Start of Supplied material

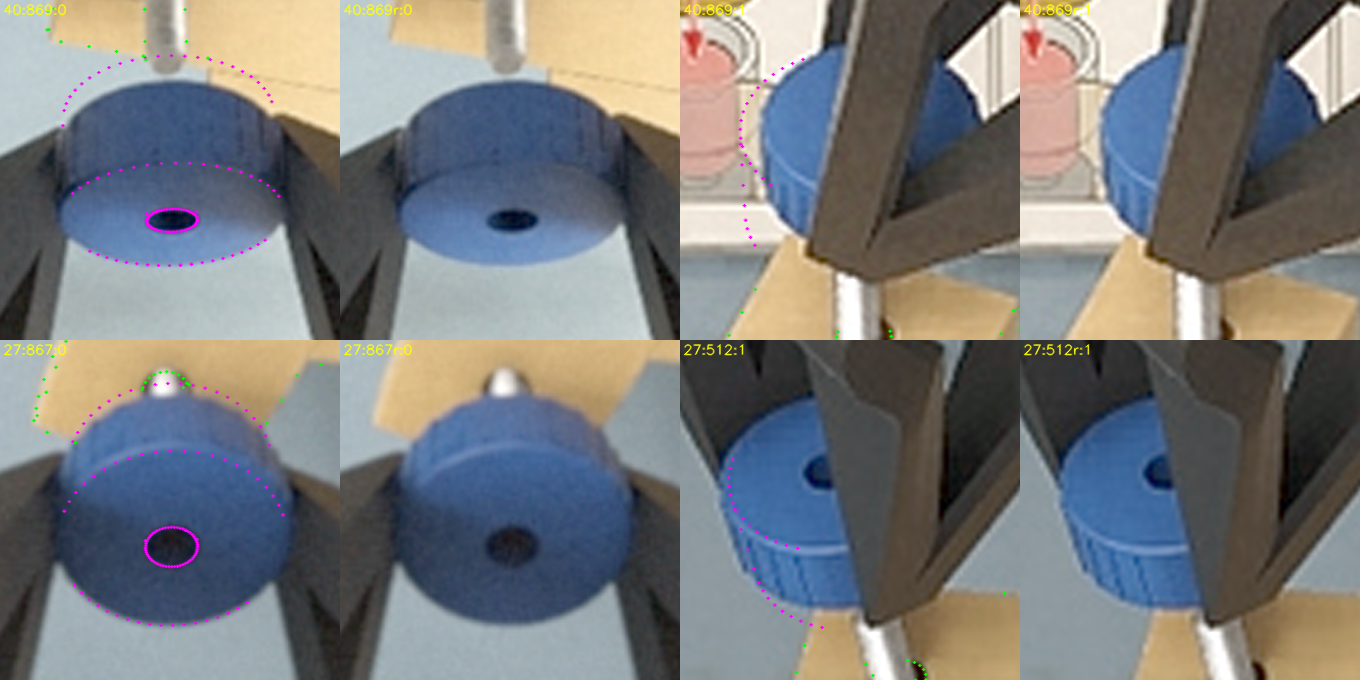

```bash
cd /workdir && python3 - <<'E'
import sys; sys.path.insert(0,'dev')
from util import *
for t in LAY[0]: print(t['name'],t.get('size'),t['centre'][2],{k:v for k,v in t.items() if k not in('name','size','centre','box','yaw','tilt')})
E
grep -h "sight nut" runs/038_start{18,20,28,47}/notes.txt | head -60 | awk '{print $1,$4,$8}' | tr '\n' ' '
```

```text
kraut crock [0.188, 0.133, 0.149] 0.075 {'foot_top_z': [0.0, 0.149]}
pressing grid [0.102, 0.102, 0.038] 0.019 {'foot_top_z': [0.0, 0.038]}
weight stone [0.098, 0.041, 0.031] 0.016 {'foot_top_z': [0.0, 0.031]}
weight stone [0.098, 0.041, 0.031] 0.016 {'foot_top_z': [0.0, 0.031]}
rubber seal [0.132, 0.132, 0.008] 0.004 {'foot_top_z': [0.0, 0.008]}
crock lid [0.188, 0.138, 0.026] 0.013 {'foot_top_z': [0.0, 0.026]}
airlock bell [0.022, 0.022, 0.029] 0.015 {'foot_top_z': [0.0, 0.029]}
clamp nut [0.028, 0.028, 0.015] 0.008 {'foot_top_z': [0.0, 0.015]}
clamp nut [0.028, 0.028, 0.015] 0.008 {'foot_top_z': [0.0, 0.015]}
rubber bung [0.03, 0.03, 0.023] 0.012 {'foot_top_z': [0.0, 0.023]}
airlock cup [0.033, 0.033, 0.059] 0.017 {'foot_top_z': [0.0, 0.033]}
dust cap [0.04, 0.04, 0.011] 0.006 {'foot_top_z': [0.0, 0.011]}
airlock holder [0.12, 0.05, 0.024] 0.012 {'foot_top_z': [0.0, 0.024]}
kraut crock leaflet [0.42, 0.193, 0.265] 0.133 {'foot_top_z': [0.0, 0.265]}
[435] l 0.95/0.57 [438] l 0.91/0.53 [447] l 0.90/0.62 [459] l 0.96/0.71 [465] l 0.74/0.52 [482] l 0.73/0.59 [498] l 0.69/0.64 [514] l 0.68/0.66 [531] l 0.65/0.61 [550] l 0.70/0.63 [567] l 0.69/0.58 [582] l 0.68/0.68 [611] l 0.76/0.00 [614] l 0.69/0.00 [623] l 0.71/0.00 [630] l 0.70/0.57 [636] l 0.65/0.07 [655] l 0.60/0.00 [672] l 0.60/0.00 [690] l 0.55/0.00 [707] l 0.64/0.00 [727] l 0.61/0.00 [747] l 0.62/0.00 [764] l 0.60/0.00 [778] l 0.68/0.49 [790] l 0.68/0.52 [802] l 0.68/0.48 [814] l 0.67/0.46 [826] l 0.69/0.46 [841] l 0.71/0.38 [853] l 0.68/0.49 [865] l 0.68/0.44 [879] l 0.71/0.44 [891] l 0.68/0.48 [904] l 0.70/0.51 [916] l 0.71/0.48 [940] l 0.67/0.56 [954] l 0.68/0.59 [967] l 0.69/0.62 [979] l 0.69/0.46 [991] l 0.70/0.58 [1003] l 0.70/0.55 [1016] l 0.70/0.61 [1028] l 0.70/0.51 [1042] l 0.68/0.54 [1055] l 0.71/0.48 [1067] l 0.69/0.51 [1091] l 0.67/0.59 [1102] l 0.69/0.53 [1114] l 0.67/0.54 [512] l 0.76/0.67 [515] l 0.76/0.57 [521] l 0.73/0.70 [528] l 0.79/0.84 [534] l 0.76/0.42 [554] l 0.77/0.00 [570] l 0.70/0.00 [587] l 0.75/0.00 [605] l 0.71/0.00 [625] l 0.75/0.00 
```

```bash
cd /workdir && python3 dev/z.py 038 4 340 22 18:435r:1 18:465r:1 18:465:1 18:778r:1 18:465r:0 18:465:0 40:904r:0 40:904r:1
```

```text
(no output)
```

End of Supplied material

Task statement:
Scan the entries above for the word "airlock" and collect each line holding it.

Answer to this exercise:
airlock bell [0.022, 0.022, 0.029] 0.015 {'foot_top_z': [0.0, 0.029]}
airlock cup [0.033, 0.033, 0.059] 0.017 {'foot_top_z': [0.0, 0.033]}
airlock holder [0.12, 0.05, 0.024] 0.012 {'foot_top_z': [0.0, 0.024]}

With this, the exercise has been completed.